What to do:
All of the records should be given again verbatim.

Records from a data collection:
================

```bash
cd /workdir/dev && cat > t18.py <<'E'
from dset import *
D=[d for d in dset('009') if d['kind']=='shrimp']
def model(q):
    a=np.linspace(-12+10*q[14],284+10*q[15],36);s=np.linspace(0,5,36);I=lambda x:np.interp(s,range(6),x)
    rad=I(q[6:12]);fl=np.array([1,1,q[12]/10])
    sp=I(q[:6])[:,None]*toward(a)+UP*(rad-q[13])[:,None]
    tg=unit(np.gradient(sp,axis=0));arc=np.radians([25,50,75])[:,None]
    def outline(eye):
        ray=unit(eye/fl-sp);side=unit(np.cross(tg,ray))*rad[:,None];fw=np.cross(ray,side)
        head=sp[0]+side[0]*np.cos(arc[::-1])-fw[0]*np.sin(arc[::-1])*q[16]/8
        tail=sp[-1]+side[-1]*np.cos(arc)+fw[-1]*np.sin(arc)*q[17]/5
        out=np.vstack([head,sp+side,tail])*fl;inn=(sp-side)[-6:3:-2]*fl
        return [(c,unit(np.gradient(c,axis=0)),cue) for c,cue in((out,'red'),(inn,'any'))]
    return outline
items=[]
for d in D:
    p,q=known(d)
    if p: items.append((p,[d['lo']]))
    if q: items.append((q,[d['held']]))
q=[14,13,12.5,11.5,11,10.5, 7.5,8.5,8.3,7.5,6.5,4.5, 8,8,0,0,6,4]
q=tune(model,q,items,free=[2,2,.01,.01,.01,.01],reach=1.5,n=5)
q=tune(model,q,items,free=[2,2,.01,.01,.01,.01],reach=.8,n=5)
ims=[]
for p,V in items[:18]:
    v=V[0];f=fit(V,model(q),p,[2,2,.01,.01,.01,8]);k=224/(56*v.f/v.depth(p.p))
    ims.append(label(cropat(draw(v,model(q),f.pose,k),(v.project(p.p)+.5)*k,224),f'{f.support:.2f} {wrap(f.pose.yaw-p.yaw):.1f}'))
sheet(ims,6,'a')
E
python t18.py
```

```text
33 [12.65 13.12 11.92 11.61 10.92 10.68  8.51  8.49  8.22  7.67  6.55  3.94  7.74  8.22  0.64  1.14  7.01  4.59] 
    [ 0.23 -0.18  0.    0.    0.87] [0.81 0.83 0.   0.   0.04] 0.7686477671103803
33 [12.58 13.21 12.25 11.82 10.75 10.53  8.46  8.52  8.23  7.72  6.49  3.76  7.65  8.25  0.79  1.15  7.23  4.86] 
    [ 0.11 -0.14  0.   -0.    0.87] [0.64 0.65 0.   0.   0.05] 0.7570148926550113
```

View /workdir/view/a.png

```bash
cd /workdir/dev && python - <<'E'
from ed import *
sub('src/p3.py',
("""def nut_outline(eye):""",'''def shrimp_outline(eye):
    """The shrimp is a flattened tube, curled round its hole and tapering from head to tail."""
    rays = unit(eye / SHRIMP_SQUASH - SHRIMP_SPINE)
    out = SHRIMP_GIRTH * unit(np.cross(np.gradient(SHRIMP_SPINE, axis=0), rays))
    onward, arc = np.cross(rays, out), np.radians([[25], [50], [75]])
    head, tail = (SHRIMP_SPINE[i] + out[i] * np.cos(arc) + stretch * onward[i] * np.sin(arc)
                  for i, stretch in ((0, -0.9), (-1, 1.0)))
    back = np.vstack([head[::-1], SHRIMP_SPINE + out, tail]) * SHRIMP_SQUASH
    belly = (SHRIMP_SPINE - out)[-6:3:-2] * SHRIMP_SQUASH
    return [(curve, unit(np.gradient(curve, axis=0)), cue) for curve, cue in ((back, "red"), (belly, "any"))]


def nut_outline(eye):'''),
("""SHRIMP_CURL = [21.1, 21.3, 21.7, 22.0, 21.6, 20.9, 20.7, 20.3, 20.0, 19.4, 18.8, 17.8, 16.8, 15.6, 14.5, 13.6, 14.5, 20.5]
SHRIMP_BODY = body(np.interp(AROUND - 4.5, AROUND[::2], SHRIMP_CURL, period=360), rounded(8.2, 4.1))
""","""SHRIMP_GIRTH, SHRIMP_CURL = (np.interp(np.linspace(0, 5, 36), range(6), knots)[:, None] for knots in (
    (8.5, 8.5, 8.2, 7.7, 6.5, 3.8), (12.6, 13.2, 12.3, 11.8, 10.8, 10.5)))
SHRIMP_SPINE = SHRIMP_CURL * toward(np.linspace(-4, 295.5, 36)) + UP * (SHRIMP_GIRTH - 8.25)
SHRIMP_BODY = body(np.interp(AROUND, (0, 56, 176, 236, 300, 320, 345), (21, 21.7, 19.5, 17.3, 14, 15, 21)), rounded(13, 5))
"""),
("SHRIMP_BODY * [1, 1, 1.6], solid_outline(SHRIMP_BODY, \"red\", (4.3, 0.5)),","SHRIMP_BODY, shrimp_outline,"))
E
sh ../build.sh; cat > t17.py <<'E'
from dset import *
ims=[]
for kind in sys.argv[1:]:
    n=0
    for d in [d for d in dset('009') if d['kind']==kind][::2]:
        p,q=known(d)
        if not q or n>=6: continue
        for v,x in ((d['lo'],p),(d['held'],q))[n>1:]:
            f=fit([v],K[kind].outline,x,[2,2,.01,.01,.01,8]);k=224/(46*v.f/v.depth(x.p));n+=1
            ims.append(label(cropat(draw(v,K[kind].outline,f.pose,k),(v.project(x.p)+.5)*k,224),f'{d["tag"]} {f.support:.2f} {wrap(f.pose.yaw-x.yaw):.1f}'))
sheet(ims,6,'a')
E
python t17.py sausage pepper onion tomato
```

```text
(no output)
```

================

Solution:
```bash
cd /workdir/dev && cat > t18.py <<'E'
from dset import *
D=[d for d in dset('009') if d['kind']=='shrimp']
def model(q):
    a=np.linspace(-12+10*q[14],284+10*q[15],36);s=np.linspace(0,5,36);I=lambda x:np.interp(s,range(6),x)
    rad=I(q[6:12]);fl=np.array([1,1,q[12]/10])
    sp=I(q[:6])[:,None]*toward(a)+UP*(rad-q[13])[:,None]
    tg=unit(np.gradient(sp,axis=0));arc=np.radians([25,50,75])[:,None]
    def outline(eye):
        ray=unit(eye/fl-sp);side=unit(np.cross(tg,ray))*rad[:,None];fw=np.cross(ray,side)
        head=sp[0]+side[0]*np.cos(arc[::-1])-fw[0]*np.sin(arc[::-1])*q[16]/8
        tail=sp[-1]+side[-1]*np.cos(arc)+fw[-1]*np.sin(arc)*q[17]/5
        out=np.vstack([head,sp+side,tail])*fl;inn=(sp-side)[-6:3:-2]*fl
        return [(c,unit(np.gradient(c,axis=0)),cue) for c,cue in((out,'red'),(inn,'any'))]
    return outline
items=[]
for d in D:
    p,q=known(d)
    if p: items.append((p,[d['lo']]))
    if q: items.append((q,[d['held']]))
q=[14,13,12.5,11.5,11,10.5, 7.5,8.5,8.3,7.5,6.5,4.5, 8,8,0,0,6,4]
q=tune(model,q,items,free=[2,2,.01,.01,.01,.01],reach=1.5,n=5)
q=tune(model,q,items,free=[2,2,.01,.01,.01,.01],reach=.8,n=5)
ims=[]
for p,V in items[:18]:
    v=V[0];f=fit(V,model(q),p,[2,2,.01,.01,.01,8]);k=224/(56*v.f/v.depth(p.p))
    ims.append(label(cropat(draw(v,model(q),f.pose,k),(v.project(p.p)+.5)*k,224),f'{f.support:.2f} {wrap(f.pose.yaw-p.yaw):.1f}'))
sheet(ims,6,'a')
E
python t18.py
```

```text
33 [12.65 13.12 11.92 11.61 10.92 10.68  8.51  8.49  8.22  7.67  6.55  3.94  7.74  8.22  0.64  1.14  7.01  4.59] 
    [ 0.23 -0.18  0.    0.    0.87] [0.81 0.83 0.   0.   0.04] 0.7686477671103803
33 [12.58 13.21 12.25 11.82 10.75 10.53  8.46  8.52  8.23  7.72  6.49  3.76  7.65  8.25  0.79  1.15  7.23  4.86] 
    [ 0.11 -0.14  0.   -0.    0.87] [0.64 0.65 0.   0.   0.05] 0.7570148926550113
```

View /workdir/view/a.png

```bash
cd /workdir/dev && python - <<'E'
from ed import *
sub('src/p3.py',
("""def nut_outline(eye):""",'''def shrimp_outline(eye):
    """The shrimp is a flattened tube, curled round its hole and tapering from head to tail."""
    rays = unit(eye / SHRIMP_SQUASH - SHRIMP_SPINE)
    out = SHRIMP_GIRTH * unit(np.cross(np.gradient(SHRIMP_SPINE, axis=0), rays))
    onward, arc = np.cross(rays, out), np.radians([[25], [50], [75]])
    head, tail = (SHRIMP_SPINE[i] + out[i] * np.cos(arc) + stretch * onward[i] * np.sin(arc)
                  for i, stretch in ((0, -0.9), (-1, 1.0)))
    back = np.vstack([head[::-1], SHRIMP_SPINE + out, tail]) * SHRIMP_SQUASH
    belly = (SHRIMP_SPINE - out)[-6:3:-2] * SHRIMP_SQUASH
    return [(curve, unit(np.gradient(curve, axis=0)), cue) for curve, cue in ((back, "red"), (belly, "any"))]


def nut_outline(eye):'''),
("""SHRIMP_CURL = [21.1, 21.3, 21.7, 22.0, 21.6, 20.9, 20.7, 20.3, 20.0, 19.4, 18.8, 17.8, 16.8, 15.6, 14.5, 13.6, 14.5, 20.5]
SHRIMP_BODY = body(np.interp(AROUND - 4.5, AROUND[::2], SHRIMP_CURL, period=360), rounded(8.2, 4.1))
""","""SHRIMP_GIRTH, SHRIMP_CURL = (np.interp(np.linspace(0, 5, 36), range(6), knots)[:, None] for knots in (
    (8.5, 8.5, 8.2, 7.7, 6.5, 3.8), (12.6, 13.2, 12.3, 11.8, 10.8, 10.5)))
SHRIMP_SPINE = SHRIMP_CURL * toward(np.linspace(-4, 295.5, 36)) + UP * (SHRIMP_GIRTH - 8.25)
SHRIMP_BODY = body(np.interp(AROUND, (0, 56, 176, 236, 300, 320, 345), (21, 21.7, 19.5, 17.3, 14, 15, 21)), rounded(13, 5))
"""),
("SHRIMP_BODY * [1, 1, 1.6], solid_outline(SHRIMP_BODY, \"red\", (4.3, 0.5)),","SHRIMP_BODY, shrimp_outline,"))
E
sh ../build.sh; cat > t17.py <<'E'
from dset import *
ims=[]
for kind in sys.argv[1:]:
    n=0
    for d in [d for d in dset('009') if d['kind']==kind][::2]:
        p,q=known(d)
        if not q or n>=6: continue
        for v,x in ((d['lo'],p),(d['held'],q))[n>1:]:
            f=fit([v],K[kind].outline,x,[2,2,.01,.01,.01,8]);k=224/(46*v.f/v.depth(x.p));n+=1
            ims.append(label(cropat(draw(v,K[kind].outline,f.pose,k),(v.project(x.p)+.5)*k,224),f'{d["tag"]} {f.support:.2f} {wrap(f.pose.yaw-x.yaw):.1f}'))
sheet(ims,6,'a')
E
python t17.py sausage pepper onion tomato
```

```text
(no output)
```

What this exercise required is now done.